Tip #1: Prioritize Fibre & Protein
Eating foods that help keep you full for longer can crush food cravings that often lead to overeating. Two nutrients that’ll help you with exactly that are fibre and protein. The good news is they’re found in a variety of foods!
- Whole Grains: try whole grain bread, brown rice, barley, oats, millet, quinoa for lunch or dinner. Choose whole grain pasta, crackers, and cereals over refined versions.
- Nuts & Seeds: try a small handful of peanuts, sunflower seeds, pumpkin seeds, pistachios, cashews, or Brazil nuts when you’re feeling a little hungry.
- Legumes: try adding black beans, chickpeas, kidney beans to a salad, or boiling some edamame for a snack.
- Vegetables: add them to stir-frys, casseroles, pasta dishes, or steam and serve with a dip (like hummus or tzatziki).
- Fruits: try pomegranate, fuyu fruit, kiwi, and berries! Explore ones you’ve never tried yet!
- Whole grains: it might surprise you that most whole grains contain moderate amounts of protein, another reason to add them to your meals often!

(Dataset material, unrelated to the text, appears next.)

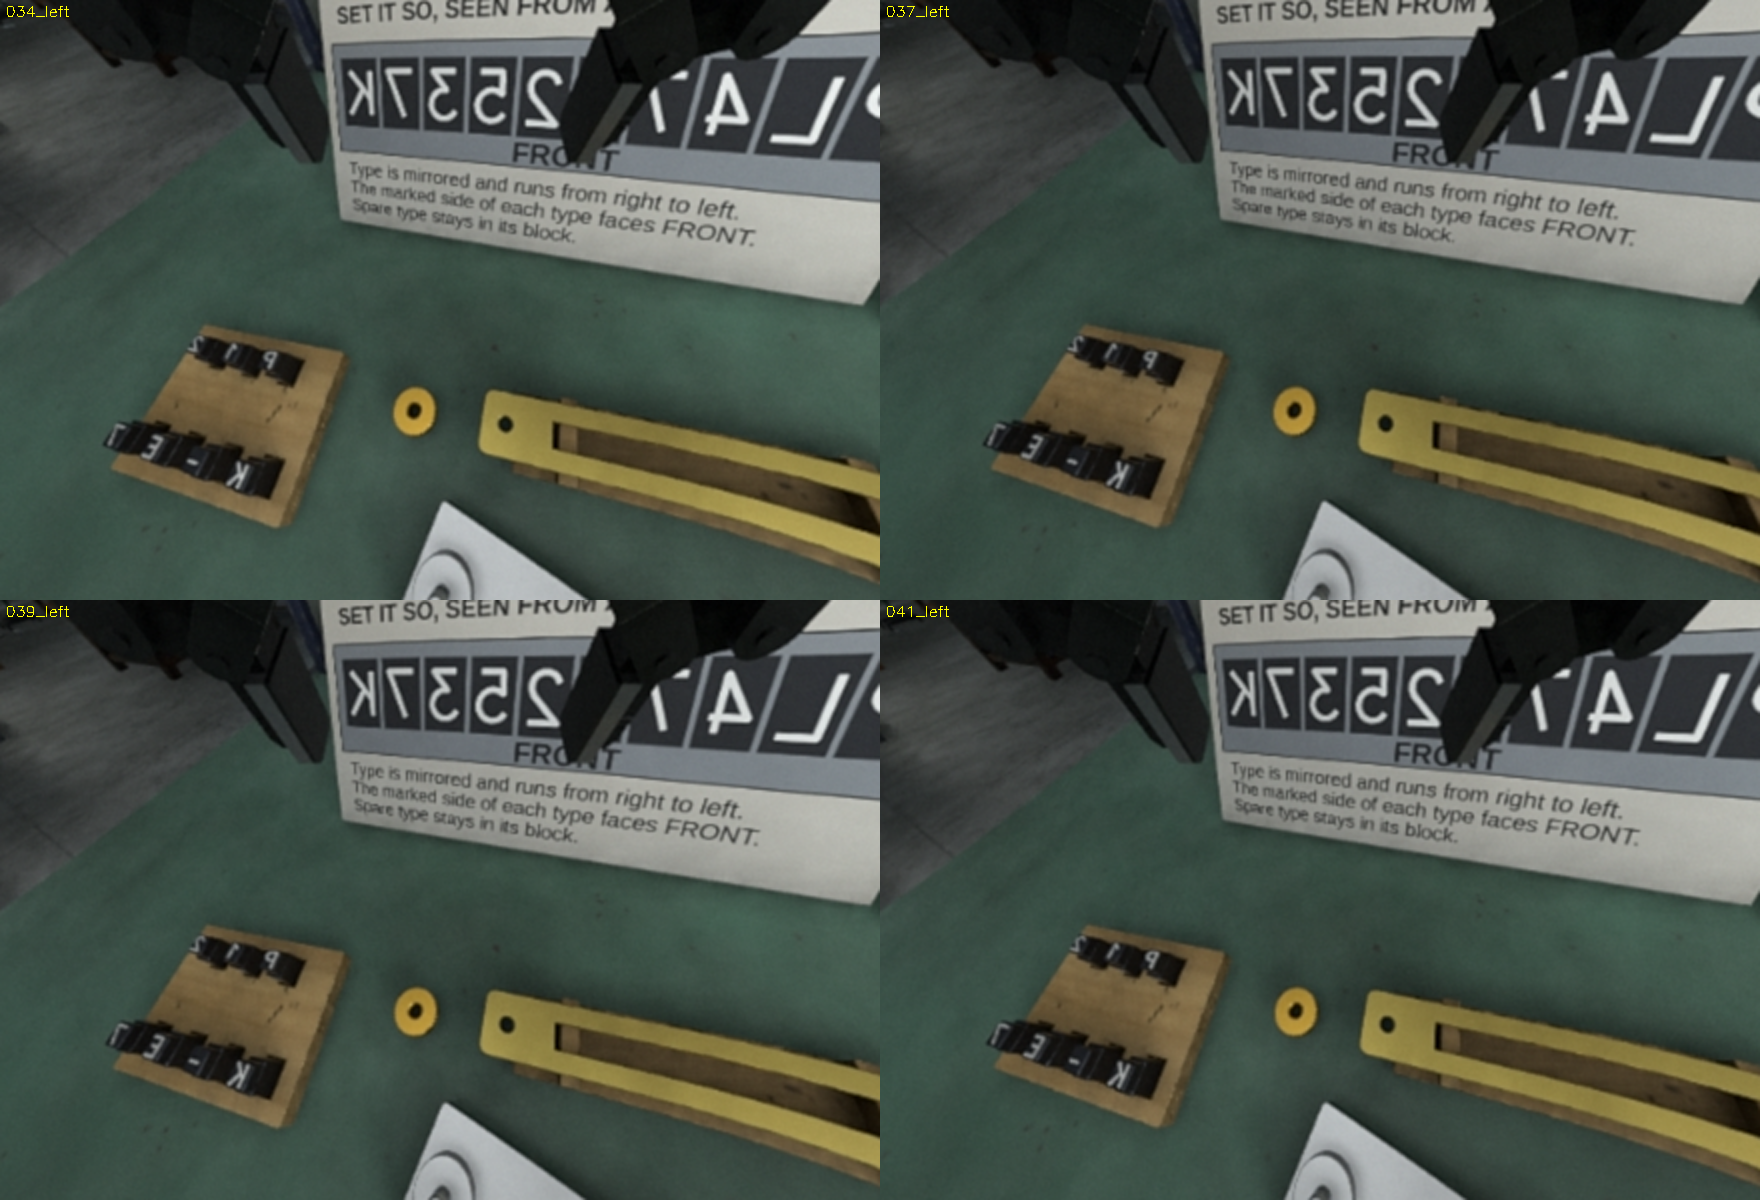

- Meats: Choose lean cuts of chicken, beef, or pork. Season with herbs such as thyme, rosemary, or oregano. Marinate them with soy sauce, sesame oil, and ginger for an Asian flavour. Or go Mexican by adding ground cumin, chili powder, and garlic powder.
- Nuts: Like legumes, these do double duty! So tap into nut power if you haven’t tried it yet! I also like using peanut butter as a dip for apple slices or bananas.
- Legumes: tofu and soy milk are good sources of protein. Or substitute some meat with red lentils in sloppy Joes, shepherd’s pie, meatloaf, or chili.
- Fish & Seafood: canned salmon or tuna is a convenient source of protein anytime of the day. Trout is a great choice that’s high in heart healthy omega 3s. Bake it with dill and lemon in a 350F oven until the flesh is flaky for a quick and delicious supper.
- Milk & Dairy: Choose a moderate to low fat version of products such as milk or yogurt. If you’re eating cheese (low fat or regular fat), make sure to portion control– aim for an amount about the size of 3 standard dice. Products like sour cream, cream cheese, ice cream, and frozen yogurt usually have too much fat and / or sugar to be considered a nutritious choice.
Taking consistent steps towards healthy eating can help you build habits that become second nature. Any action, no matter how small or imperfect, is a move on the right path. It might be challenging to trust yourself when it comes to making decisions around food right now. Keep working on it, and you will notice small but significant changes over time. I wish you the best on your healthy eating journey!